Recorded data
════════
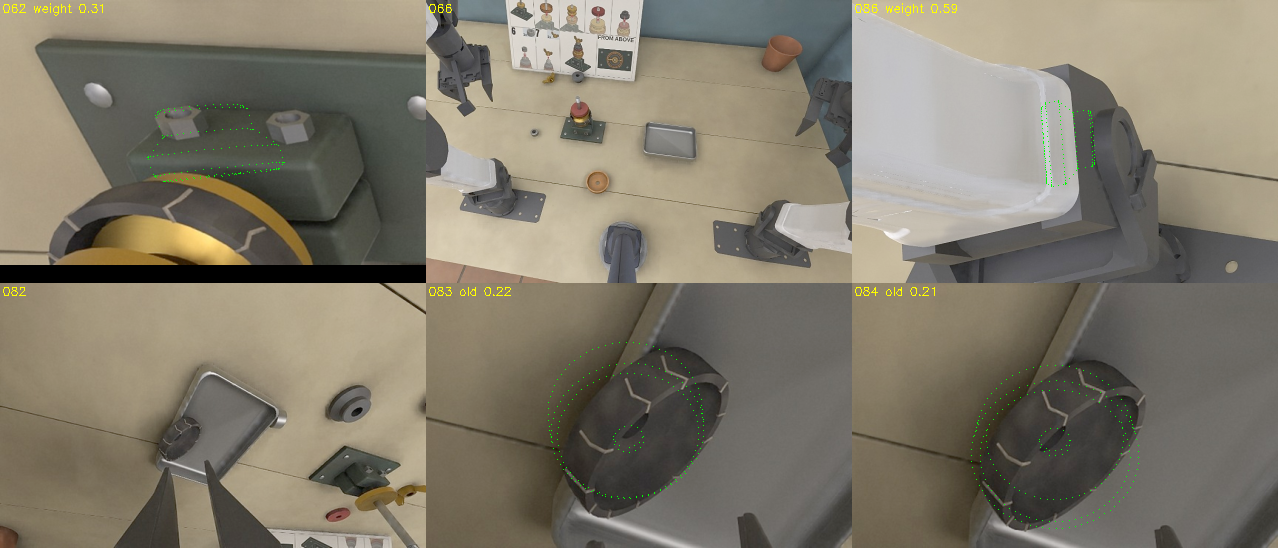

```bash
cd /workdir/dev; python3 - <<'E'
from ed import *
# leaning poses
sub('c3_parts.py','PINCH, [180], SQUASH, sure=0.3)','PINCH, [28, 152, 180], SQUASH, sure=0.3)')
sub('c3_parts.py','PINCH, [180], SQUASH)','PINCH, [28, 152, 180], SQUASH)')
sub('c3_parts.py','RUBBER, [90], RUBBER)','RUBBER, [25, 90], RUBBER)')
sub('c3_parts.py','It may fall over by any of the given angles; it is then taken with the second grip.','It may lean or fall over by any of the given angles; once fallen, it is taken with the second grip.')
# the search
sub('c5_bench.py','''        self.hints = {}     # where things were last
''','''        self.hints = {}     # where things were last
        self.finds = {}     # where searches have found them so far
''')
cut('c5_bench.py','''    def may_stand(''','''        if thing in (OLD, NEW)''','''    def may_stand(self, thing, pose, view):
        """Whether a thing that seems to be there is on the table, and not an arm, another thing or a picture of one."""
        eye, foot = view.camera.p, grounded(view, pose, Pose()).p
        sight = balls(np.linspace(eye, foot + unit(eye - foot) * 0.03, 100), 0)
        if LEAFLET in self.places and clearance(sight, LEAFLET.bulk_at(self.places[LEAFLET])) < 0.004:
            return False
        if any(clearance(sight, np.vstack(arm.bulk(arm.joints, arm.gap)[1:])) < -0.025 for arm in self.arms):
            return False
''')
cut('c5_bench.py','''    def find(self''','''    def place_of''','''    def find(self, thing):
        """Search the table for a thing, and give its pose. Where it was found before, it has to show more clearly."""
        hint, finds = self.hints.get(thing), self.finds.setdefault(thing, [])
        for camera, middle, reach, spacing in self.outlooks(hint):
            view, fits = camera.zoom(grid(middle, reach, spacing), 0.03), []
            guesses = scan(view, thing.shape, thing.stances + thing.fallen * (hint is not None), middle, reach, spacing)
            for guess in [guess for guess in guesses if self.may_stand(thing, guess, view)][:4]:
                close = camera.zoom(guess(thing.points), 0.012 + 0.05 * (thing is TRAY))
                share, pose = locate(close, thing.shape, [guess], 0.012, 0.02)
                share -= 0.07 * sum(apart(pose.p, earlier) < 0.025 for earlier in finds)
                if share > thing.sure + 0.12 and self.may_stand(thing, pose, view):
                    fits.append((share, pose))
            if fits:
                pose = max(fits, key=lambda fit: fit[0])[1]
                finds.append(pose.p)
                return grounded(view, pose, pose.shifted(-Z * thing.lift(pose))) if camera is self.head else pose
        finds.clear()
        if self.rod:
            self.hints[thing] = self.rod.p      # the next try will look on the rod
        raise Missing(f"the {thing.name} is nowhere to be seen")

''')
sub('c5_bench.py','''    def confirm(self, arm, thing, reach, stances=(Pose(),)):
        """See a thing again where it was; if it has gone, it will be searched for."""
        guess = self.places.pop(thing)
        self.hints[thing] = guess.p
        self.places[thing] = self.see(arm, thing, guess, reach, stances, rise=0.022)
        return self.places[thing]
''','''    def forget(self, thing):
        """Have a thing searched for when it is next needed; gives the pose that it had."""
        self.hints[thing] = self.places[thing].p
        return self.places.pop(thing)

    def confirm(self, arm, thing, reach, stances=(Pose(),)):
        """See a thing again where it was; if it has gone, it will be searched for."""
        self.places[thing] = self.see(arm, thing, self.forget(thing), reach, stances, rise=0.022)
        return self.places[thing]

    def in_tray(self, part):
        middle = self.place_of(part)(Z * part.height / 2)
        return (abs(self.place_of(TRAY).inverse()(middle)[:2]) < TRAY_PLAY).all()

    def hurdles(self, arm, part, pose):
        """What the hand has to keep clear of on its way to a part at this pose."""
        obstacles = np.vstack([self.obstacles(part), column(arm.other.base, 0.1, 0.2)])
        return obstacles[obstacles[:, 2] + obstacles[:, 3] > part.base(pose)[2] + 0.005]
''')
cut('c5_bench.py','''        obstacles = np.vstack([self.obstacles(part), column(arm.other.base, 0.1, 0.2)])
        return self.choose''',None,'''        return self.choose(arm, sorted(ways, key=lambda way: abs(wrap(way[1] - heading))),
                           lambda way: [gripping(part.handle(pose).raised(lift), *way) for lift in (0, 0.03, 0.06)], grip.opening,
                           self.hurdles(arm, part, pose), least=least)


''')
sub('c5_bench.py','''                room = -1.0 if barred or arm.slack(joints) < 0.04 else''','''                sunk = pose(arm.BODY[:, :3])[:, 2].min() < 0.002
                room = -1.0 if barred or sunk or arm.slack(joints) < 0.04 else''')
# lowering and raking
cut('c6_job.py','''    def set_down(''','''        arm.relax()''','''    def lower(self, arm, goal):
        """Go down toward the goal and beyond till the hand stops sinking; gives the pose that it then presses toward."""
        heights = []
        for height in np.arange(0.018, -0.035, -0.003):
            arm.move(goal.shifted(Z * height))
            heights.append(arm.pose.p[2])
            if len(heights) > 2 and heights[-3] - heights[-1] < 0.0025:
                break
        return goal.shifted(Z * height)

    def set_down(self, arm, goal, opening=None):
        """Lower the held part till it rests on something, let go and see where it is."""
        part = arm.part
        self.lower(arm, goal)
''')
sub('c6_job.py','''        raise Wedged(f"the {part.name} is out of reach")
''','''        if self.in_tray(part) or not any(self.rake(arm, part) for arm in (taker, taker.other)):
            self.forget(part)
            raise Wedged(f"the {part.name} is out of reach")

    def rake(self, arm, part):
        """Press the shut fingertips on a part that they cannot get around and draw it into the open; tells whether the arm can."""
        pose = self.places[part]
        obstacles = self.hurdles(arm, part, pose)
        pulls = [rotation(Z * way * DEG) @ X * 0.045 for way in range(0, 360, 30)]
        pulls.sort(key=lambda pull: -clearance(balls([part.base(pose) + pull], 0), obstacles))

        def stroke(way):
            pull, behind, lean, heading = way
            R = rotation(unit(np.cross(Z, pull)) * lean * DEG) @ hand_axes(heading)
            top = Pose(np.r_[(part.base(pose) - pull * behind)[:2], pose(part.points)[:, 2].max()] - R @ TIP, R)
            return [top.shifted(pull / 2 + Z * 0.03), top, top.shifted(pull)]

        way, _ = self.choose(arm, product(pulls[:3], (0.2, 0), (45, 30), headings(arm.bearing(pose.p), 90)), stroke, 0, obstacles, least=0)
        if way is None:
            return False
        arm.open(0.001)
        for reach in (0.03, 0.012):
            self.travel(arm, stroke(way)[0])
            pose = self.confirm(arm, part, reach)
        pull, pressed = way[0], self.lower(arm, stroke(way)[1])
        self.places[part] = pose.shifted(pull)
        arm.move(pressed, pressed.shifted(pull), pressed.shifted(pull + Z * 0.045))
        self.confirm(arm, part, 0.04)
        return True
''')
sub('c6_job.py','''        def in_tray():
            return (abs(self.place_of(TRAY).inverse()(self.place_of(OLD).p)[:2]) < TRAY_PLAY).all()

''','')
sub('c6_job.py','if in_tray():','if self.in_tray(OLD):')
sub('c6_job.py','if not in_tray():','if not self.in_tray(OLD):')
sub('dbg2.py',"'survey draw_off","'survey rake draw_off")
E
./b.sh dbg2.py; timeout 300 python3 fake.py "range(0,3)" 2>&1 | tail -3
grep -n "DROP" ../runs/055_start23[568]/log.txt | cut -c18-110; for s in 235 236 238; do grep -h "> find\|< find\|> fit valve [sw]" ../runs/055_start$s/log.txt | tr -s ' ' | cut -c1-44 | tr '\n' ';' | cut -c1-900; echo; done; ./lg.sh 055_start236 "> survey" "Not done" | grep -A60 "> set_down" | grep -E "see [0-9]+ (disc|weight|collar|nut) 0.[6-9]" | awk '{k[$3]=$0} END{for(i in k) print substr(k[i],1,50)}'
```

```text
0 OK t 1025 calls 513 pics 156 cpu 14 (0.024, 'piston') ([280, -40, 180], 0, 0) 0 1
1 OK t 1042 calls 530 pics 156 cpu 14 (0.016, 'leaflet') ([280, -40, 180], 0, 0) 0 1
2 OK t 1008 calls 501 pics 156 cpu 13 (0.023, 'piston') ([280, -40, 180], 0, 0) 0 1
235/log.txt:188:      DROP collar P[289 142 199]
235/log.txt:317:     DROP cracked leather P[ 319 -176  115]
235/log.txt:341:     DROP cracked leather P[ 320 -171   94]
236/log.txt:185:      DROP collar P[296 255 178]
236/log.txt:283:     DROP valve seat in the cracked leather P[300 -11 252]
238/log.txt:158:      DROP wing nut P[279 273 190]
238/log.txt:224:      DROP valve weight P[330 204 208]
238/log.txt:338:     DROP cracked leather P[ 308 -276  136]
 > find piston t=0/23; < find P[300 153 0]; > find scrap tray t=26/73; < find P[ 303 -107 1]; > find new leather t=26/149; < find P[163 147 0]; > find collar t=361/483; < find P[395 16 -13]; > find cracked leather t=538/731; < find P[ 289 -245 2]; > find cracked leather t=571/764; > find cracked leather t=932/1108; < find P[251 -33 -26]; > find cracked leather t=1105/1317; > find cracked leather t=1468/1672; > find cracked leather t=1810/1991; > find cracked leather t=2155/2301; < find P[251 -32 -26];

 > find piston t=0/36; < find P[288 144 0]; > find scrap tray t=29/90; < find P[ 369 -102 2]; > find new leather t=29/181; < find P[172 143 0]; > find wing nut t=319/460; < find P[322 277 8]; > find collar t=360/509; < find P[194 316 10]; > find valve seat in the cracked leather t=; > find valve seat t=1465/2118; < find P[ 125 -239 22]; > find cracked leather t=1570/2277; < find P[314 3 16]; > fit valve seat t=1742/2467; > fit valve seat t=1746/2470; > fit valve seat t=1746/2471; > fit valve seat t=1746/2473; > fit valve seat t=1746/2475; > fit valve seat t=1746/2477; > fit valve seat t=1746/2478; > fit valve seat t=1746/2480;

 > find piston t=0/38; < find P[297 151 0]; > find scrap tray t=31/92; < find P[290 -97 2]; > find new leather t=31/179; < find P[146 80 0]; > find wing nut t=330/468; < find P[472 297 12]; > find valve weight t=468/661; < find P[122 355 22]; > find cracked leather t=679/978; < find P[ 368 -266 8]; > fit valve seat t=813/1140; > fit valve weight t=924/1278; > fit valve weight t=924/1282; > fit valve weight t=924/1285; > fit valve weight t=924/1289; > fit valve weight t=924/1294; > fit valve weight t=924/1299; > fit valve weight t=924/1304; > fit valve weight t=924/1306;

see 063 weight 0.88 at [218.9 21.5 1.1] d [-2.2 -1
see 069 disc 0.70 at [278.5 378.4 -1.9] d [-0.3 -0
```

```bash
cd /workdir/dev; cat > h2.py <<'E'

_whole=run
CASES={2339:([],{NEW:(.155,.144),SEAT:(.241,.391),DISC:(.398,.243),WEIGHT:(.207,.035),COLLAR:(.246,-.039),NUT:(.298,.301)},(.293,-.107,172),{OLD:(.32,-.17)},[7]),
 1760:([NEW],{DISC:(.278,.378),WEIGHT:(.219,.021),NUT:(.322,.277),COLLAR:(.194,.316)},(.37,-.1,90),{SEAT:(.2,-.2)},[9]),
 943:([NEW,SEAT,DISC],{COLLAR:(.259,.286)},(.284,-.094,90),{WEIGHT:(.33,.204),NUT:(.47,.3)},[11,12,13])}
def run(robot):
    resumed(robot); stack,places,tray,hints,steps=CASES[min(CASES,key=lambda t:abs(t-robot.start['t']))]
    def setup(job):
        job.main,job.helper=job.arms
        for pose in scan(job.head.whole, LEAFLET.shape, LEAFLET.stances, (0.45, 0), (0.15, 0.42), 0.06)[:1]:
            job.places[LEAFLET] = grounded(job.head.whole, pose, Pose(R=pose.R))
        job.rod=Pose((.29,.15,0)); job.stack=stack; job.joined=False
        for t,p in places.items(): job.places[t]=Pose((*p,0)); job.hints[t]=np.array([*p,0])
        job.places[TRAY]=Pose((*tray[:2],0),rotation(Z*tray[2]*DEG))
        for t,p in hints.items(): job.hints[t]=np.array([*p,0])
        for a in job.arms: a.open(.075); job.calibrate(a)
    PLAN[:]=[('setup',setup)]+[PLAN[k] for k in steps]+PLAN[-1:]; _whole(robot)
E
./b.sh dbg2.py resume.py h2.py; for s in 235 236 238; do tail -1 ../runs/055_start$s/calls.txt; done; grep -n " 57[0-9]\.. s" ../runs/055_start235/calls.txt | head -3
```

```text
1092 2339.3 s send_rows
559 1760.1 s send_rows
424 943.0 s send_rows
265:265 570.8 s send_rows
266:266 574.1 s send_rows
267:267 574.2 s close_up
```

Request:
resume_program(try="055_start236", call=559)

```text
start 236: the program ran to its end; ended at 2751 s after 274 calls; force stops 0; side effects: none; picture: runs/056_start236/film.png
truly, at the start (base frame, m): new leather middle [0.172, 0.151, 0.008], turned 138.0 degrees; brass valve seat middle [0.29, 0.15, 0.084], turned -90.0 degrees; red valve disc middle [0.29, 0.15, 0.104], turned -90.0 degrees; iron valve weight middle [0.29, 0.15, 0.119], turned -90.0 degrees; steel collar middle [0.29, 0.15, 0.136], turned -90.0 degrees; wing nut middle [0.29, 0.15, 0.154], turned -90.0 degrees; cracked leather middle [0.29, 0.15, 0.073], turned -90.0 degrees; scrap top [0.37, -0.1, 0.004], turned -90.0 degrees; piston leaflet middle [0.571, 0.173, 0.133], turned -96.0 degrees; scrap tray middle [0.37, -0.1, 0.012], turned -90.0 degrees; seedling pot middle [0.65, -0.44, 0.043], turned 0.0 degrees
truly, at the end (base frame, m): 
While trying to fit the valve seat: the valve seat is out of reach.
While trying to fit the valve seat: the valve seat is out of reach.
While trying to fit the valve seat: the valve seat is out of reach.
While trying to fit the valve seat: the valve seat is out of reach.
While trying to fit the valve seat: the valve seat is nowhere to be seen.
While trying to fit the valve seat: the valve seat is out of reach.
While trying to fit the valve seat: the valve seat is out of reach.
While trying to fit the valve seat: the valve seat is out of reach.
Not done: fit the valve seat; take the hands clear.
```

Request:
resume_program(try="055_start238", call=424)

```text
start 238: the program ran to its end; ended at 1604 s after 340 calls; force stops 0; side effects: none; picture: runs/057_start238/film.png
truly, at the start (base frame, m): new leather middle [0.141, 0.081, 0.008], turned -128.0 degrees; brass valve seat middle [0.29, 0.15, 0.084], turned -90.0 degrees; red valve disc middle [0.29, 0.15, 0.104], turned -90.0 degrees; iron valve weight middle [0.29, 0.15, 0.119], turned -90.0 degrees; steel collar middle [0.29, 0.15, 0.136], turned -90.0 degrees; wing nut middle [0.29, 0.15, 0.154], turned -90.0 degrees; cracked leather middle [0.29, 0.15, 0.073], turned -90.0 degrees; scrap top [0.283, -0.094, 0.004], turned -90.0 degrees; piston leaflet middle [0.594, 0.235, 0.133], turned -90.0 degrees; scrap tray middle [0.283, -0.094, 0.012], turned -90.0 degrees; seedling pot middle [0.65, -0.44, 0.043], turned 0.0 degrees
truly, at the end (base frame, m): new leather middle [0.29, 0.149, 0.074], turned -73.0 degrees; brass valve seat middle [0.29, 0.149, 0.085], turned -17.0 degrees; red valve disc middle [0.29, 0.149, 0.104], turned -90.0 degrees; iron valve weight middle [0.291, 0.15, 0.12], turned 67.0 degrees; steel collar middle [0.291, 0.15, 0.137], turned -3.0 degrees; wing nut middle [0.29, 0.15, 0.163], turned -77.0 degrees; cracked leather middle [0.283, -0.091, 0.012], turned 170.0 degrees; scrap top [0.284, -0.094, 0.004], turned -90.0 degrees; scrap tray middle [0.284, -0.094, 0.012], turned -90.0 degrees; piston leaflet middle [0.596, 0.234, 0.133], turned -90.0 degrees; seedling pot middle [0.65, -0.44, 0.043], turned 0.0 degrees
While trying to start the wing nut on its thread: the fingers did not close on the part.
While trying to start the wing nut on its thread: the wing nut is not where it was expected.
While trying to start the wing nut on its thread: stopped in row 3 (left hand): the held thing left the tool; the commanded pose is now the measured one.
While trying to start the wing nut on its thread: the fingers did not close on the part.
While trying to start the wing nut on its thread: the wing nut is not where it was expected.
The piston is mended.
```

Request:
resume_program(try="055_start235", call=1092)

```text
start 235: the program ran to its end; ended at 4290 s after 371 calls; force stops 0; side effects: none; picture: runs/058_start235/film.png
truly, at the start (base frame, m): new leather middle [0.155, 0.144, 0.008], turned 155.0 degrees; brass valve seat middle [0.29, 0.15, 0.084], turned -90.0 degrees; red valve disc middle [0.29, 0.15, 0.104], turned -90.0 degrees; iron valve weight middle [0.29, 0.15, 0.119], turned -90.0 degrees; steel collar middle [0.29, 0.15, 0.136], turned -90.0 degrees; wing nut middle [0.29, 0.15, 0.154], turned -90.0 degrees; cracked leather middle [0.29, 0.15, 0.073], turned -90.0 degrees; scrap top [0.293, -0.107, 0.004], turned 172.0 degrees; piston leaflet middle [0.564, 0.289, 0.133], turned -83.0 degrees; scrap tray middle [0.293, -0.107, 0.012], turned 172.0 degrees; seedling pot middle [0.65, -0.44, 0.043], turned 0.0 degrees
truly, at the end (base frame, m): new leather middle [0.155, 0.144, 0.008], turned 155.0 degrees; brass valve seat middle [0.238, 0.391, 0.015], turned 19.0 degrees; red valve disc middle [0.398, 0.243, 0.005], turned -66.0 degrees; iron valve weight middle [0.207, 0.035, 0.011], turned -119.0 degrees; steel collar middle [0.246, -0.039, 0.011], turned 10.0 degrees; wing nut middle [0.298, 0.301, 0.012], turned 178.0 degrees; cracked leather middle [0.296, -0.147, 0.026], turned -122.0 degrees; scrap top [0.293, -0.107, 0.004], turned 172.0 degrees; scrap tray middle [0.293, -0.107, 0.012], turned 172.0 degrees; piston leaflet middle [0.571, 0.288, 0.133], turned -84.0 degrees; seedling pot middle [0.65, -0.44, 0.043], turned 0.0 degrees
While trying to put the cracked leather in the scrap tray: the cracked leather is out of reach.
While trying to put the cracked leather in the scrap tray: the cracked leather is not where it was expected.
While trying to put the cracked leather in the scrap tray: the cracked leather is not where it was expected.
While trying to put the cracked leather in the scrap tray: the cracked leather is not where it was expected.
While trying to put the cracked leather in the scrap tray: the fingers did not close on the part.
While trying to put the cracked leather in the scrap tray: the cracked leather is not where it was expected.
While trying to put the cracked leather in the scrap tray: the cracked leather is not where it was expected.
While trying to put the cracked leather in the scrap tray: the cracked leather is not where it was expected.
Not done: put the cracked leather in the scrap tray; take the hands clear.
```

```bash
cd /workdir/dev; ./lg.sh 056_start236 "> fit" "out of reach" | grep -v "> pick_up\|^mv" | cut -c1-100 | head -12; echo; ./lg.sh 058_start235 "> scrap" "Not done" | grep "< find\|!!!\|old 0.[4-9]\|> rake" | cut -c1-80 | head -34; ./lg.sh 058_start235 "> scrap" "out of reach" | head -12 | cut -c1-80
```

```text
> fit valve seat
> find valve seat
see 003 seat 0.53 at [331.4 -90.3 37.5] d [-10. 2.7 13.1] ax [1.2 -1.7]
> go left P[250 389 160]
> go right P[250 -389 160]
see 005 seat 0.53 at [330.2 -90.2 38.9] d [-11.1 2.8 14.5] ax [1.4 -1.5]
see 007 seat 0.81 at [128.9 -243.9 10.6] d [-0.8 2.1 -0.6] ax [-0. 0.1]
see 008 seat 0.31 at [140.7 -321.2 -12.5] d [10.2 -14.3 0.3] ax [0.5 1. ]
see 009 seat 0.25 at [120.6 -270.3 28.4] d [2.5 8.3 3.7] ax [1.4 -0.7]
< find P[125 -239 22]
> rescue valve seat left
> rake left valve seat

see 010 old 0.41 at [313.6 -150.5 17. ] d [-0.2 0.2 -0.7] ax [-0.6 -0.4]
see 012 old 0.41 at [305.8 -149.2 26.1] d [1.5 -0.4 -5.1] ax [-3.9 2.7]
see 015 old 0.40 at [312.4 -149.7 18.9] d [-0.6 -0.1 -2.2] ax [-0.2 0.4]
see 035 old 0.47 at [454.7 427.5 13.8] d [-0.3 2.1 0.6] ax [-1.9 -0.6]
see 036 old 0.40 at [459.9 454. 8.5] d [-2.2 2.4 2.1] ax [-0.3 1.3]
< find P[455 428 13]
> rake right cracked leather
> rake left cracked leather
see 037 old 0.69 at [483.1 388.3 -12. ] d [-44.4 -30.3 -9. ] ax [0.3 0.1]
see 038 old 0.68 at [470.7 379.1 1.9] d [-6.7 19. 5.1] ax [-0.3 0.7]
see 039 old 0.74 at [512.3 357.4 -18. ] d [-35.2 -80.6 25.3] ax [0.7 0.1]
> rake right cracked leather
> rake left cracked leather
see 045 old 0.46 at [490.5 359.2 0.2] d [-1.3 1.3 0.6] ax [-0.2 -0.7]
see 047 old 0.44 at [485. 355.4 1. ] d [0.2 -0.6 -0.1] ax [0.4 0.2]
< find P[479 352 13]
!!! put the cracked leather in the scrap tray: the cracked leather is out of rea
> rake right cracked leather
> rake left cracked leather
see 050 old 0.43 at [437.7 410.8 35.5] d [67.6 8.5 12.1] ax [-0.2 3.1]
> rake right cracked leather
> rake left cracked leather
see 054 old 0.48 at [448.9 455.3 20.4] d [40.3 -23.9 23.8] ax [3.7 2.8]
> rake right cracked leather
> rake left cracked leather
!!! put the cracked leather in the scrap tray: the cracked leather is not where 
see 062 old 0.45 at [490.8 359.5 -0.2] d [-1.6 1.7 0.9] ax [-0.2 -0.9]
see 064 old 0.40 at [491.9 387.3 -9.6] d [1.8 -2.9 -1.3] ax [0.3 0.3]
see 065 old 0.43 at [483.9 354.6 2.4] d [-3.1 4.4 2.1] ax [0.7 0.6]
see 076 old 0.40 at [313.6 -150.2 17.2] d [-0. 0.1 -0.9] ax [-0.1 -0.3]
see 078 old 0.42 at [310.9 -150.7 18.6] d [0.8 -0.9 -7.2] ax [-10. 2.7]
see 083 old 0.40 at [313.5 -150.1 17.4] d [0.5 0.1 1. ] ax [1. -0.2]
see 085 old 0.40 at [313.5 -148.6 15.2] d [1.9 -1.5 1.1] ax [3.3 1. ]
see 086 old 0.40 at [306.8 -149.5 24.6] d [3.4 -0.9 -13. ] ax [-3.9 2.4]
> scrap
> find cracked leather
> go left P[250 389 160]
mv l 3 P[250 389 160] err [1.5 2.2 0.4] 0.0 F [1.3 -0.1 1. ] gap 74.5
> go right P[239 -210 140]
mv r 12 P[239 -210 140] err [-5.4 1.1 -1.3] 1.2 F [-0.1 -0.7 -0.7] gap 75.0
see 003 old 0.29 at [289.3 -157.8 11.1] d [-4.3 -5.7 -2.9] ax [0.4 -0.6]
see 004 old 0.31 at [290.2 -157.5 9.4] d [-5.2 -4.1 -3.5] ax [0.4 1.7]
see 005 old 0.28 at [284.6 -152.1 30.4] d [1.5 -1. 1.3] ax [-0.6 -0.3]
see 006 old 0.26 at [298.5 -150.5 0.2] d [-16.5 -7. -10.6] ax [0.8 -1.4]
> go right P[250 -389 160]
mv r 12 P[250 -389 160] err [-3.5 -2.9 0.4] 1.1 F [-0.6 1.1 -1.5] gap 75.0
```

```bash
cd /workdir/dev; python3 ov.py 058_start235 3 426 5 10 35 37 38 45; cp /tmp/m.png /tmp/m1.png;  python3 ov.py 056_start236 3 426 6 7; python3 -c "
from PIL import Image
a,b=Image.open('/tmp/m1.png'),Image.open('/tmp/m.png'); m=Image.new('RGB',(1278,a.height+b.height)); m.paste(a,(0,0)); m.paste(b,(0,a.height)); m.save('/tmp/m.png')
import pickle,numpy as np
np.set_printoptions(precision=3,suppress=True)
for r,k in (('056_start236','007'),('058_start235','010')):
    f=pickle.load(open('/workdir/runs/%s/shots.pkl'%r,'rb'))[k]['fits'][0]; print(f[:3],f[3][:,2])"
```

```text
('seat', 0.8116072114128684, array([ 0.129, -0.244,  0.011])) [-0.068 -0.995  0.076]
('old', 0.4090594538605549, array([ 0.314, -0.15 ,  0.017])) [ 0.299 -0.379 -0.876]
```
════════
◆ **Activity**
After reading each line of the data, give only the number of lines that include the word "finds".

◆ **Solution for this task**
5